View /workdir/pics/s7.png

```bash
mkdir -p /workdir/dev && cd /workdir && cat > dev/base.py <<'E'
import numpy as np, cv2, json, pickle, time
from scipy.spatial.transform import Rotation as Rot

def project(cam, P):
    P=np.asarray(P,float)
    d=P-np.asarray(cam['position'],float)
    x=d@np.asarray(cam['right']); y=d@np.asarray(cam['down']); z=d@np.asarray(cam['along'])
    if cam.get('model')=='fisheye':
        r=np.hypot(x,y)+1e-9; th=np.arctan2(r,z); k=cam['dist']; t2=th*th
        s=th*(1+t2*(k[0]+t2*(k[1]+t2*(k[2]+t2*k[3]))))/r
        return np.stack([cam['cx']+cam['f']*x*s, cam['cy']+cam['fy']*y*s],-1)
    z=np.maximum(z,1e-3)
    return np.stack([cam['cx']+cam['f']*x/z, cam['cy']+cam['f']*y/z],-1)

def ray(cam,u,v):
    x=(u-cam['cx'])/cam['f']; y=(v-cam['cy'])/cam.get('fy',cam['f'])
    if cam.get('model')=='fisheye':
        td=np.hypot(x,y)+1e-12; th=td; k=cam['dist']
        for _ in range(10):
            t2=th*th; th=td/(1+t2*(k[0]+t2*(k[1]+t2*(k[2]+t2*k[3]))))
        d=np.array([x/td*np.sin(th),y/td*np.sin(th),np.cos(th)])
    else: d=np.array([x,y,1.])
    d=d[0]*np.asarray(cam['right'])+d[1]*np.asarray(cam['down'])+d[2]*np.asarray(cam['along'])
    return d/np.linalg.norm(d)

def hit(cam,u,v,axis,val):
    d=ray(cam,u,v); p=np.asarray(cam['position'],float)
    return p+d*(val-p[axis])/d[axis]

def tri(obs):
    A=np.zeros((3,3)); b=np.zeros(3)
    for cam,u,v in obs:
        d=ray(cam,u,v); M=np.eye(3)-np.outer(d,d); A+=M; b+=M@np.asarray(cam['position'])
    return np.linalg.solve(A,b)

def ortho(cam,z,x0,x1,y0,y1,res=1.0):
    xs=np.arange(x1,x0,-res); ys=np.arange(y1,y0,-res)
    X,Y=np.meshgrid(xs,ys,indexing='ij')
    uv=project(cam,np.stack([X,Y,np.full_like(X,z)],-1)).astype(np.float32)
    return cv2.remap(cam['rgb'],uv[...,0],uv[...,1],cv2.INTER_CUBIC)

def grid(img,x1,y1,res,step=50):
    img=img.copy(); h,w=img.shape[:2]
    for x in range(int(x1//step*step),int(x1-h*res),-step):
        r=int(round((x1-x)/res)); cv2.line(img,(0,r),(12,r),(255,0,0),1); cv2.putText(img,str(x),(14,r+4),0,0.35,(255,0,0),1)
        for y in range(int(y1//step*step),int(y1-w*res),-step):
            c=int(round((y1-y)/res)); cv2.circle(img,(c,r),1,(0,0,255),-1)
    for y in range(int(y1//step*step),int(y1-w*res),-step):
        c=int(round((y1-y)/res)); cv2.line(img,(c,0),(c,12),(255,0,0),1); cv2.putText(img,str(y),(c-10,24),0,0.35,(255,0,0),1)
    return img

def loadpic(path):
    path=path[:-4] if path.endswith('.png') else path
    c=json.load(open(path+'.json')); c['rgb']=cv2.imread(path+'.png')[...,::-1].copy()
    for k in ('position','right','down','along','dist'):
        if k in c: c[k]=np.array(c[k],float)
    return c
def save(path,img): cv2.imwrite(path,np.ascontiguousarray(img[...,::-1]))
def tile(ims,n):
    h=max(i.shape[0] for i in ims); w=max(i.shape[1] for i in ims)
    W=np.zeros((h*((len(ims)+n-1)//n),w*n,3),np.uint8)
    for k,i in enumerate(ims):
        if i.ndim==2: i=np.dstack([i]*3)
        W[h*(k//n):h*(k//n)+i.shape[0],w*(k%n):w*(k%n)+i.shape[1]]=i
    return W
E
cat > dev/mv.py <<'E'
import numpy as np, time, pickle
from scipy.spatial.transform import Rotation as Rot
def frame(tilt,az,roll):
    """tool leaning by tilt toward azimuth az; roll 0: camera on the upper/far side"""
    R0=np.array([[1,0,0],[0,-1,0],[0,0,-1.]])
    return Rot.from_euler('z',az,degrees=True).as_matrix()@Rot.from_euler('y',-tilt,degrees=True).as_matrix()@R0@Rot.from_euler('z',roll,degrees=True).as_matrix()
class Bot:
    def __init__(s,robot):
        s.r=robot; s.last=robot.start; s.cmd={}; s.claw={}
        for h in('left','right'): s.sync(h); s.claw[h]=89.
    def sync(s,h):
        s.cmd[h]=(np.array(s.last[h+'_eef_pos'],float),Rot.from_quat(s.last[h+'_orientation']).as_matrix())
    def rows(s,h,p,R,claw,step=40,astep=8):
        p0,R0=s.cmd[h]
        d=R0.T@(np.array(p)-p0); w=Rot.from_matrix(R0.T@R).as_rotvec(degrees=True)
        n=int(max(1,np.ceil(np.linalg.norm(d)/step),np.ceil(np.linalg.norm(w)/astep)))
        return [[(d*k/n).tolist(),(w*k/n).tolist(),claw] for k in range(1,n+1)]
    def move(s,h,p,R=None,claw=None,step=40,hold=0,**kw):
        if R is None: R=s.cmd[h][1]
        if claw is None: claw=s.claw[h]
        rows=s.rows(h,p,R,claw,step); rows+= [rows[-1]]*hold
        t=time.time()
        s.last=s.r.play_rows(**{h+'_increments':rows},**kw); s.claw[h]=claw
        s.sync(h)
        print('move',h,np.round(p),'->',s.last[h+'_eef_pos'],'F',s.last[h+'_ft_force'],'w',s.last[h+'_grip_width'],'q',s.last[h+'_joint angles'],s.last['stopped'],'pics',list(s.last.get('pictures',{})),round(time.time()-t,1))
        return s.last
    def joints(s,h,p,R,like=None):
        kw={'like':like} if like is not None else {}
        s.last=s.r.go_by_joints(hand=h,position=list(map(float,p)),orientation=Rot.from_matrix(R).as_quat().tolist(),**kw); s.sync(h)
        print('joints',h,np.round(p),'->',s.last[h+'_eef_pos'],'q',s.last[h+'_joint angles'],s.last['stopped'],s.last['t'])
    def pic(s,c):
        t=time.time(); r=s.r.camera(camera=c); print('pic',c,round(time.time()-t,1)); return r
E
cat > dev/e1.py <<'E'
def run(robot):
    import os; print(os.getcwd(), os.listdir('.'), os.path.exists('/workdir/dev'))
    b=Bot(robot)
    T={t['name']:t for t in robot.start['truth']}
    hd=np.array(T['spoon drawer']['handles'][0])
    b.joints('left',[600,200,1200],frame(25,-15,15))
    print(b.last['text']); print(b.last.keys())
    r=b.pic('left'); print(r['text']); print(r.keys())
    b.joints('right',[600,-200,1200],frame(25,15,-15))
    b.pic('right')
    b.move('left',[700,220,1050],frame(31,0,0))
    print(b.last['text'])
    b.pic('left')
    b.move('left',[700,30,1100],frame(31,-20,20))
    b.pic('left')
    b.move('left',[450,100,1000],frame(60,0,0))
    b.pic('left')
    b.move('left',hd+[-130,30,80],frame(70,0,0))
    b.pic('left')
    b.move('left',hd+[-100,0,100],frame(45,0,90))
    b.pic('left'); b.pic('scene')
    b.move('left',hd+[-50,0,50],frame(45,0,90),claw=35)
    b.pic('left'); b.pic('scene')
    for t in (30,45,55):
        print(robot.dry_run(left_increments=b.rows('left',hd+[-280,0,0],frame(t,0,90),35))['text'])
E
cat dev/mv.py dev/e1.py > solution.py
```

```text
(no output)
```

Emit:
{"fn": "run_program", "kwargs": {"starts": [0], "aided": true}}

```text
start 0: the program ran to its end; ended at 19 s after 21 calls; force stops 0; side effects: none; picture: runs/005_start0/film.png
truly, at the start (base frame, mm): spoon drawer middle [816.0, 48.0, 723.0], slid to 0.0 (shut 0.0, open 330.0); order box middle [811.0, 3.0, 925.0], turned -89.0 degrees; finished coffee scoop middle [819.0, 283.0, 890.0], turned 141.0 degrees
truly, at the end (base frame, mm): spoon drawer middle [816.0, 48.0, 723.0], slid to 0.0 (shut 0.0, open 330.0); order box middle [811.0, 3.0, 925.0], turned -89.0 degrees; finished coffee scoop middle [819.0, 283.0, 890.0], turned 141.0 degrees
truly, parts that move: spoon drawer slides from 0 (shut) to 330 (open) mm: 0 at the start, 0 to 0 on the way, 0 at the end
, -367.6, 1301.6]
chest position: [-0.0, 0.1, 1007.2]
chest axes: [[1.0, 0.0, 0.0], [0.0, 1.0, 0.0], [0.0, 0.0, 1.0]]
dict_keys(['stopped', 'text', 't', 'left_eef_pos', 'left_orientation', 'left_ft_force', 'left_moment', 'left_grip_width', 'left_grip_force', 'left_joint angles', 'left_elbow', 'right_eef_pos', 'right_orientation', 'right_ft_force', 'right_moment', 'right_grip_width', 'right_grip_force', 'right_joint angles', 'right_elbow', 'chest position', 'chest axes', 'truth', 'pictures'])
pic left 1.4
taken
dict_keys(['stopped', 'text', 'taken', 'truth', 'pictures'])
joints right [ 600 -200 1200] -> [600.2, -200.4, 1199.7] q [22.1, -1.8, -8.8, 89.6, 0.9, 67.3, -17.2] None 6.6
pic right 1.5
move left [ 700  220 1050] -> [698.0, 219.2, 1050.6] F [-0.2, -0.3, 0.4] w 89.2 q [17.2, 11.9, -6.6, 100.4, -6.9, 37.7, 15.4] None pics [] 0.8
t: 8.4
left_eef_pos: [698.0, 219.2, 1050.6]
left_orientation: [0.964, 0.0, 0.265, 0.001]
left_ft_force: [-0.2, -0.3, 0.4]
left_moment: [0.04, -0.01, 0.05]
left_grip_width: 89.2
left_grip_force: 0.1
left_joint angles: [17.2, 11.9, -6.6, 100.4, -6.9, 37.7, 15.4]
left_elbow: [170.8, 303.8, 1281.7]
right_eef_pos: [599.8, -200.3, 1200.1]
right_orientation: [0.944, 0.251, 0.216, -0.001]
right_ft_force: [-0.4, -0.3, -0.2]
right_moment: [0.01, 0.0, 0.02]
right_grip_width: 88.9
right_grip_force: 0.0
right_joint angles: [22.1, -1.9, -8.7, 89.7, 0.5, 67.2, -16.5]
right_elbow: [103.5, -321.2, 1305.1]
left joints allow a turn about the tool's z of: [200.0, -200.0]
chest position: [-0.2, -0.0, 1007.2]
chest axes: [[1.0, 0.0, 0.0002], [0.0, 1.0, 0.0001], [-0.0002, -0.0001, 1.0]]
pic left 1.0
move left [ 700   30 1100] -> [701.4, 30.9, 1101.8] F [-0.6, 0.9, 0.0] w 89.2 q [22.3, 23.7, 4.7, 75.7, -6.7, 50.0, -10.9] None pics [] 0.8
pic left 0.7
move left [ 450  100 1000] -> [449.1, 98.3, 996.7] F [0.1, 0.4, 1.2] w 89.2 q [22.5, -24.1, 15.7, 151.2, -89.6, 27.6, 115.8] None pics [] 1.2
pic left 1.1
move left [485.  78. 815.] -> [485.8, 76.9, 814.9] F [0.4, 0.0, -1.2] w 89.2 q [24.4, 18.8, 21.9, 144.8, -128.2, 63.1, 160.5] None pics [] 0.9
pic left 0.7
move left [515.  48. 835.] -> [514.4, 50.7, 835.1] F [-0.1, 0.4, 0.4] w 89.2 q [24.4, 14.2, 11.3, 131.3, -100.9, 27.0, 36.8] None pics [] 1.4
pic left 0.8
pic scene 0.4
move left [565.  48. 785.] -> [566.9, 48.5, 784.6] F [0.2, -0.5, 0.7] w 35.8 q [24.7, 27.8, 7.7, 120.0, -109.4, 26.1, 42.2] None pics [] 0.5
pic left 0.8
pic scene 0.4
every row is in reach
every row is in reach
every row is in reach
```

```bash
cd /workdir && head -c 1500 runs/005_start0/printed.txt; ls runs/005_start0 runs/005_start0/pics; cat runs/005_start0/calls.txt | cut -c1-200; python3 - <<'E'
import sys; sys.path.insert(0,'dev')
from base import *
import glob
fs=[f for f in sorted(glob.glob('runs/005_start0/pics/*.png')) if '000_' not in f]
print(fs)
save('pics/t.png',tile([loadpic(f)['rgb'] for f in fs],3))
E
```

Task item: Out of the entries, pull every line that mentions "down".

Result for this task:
    x=d@np.asarray(cam['right']); y=d@np.asarray(cam['down']); z=d@np.asarray(cam['along'])
    d=d[0]*np.asarray(cam['right'])+d[1]*np.asarray(cam['down'])+d[2]*np.asarray(cam['along'])
    for k in ('position','right','down','along','dist'):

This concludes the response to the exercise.